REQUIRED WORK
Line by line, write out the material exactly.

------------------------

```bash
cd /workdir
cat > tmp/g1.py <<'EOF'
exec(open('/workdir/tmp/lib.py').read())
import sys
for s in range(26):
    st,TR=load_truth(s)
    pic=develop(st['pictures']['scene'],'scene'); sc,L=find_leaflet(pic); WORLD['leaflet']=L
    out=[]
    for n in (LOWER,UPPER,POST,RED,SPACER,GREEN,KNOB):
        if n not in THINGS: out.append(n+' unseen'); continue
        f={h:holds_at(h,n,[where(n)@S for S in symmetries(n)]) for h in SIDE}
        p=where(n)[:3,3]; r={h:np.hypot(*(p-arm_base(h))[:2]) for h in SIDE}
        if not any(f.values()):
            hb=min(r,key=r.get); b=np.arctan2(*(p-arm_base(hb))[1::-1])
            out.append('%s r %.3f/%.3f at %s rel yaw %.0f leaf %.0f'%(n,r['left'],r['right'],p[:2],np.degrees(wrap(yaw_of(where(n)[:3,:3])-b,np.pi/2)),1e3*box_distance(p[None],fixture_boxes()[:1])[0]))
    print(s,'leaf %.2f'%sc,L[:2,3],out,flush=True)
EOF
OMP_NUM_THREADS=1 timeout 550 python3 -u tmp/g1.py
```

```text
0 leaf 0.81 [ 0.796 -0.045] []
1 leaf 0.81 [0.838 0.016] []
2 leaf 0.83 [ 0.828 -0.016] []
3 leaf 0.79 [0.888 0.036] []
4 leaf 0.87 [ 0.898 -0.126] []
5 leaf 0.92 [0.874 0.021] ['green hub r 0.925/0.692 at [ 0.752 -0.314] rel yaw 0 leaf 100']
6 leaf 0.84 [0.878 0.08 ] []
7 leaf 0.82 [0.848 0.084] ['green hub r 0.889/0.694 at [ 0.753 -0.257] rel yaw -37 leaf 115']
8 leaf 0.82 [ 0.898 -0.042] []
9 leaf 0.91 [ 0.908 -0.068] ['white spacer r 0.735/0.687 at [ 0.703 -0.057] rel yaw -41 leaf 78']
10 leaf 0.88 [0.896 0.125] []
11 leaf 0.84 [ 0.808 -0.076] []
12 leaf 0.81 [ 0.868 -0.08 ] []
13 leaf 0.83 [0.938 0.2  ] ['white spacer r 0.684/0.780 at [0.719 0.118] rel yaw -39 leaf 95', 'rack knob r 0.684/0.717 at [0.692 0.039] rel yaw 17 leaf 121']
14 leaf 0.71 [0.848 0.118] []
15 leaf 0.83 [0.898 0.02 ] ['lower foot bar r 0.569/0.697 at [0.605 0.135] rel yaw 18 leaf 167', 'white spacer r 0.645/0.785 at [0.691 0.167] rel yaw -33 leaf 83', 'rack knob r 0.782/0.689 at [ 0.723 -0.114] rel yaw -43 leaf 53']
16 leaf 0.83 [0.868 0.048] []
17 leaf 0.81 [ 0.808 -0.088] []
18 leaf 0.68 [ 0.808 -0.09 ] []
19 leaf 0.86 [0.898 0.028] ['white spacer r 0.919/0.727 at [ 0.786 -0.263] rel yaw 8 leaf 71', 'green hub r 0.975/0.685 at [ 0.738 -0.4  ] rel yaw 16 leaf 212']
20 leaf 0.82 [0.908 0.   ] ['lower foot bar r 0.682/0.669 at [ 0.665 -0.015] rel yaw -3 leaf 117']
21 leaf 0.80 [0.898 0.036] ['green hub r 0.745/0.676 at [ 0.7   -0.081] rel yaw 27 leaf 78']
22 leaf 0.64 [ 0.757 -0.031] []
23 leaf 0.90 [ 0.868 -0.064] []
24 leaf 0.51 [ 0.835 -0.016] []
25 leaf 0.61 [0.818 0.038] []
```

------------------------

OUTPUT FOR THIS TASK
```bash
cd /workdir
cat > tmp/g1.py <<'EOF'
exec(open('/workdir/tmp/lib.py').read())
import sys
for s in range(26):
    st,TR=load_truth(s)
    pic=develop(st['pictures']['scene'],'scene'); sc,L=find_leaflet(pic); WORLD['leaflet']=L
    out=[]
    for n in (LOWER,UPPER,POST,RED,SPACER,GREEN,KNOB):
        if n not in THINGS: out.append(n+' unseen'); continue
        f={h:holds_at(h,n,[where(n)@S for S in symmetries(n)]) for h in SIDE}
        p=where(n)[:3,3]; r={h:np.hypot(*(p-arm_base(h))[:2]) for h in SIDE}
        if not any(f.values()):
            hb=min(r,key=r.get); b=np.arctan2(*(p-arm_base(hb))[1::-1])
            out.append('%s r %.3f/%.3f at %s rel yaw %.0f leaf %.0f'%(n,r['left'],r['right'],p[:2],np.degrees(wrap(yaw_of(where(n)[:3,:3])-b,np.pi/2)),1e3*box_distance(p[None],fixture_boxes()[:1])[0]))
    print(s,'leaf %.2f'%sc,L[:2,3],out,flush=True)
EOF
OMP_NUM_THREADS=1 timeout 550 python3 -u tmp/g1.py
```

```text
0 leaf 0.81 [ 0.796 -0.045] []
1 leaf 0.81 [0.838 0.016] []
2 leaf 0.83 [ 0.828 -0.016] []
3 leaf 0.79 [0.888 0.036] []
4 leaf 0.87 [ 0.898 -0.126] []
5 leaf 0.92 [0.874 0.021] ['green hub r 0.925/0.692 at [ 0.752 -0.314] rel yaw 0 leaf 100']
6 leaf 0.84 [0.878 0.08 ] []
7 leaf 0.82 [0.848 0.084] ['green hub r 0.889/0.694 at [ 0.753 -0.257] rel yaw -37 leaf 115']
8 leaf 0.82 [ 0.898 -0.042] []
9 leaf 0.91 [ 0.908 -0.068] ['white spacer r 0.735/0.687 at [ 0.703 -0.057] rel yaw -41 leaf 78']
10 leaf 0.88 [0.896 0.125] []
11 leaf 0.84 [ 0.808 -0.076] []
12 leaf 0.81 [ 0.868 -0.08 ] []
13 leaf 0.83 [0.938 0.2  ] ['white spacer r 0.684/0.780 at [0.719 0.118] rel yaw -39 leaf 95', 'rack knob r 0.684/0.717 at [0.692 0.039] rel yaw 17 leaf 121']
14 leaf 0.71 [0.848 0.118] []
15 leaf 0.83 [0.898 0.02 ] ['lower foot bar r 0.569/0.697 at [0.605 0.135] rel yaw 18 leaf 167', 'white spacer r 0.645/0.785 at [0.691 0.167] rel yaw -33 leaf 83', 'rack knob r 0.782/0.689 at [ 0.723 -0.114] rel yaw -43 leaf 53']
16 leaf 0.83 [0.868 0.048] []
17 leaf 0.81 [ 0.808 -0.088] []
18 leaf 0.68 [ 0.808 -0.09 ] []
19 leaf 0.86 [0.898 0.028] ['white spacer r 0.919/0.727 at [ 0.786 -0.263] rel yaw 8 leaf 71', 'green hub r 0.975/0.685 at [ 0.738 -0.4  ] rel yaw 16 leaf 212']
20 leaf 0.82 [0.908 0.   ] ['lower foot bar r 0.682/0.669 at [ 0.665 -0.015] rel yaw -3 leaf 117']
21 leaf 0.80 [0.898 0.036] ['green hub r 0.745/0.676 at [ 0.7   -0.081] rel yaw 27 leaf 78']
22 leaf 0.64 [ 0.757 -0.031] []
23 leaf 0.90 [ 0.868 -0.064] []
24 leaf 0.51 [ 0.835 -0.016] []
25 leaf 0.61 [0.818 0.038] []
```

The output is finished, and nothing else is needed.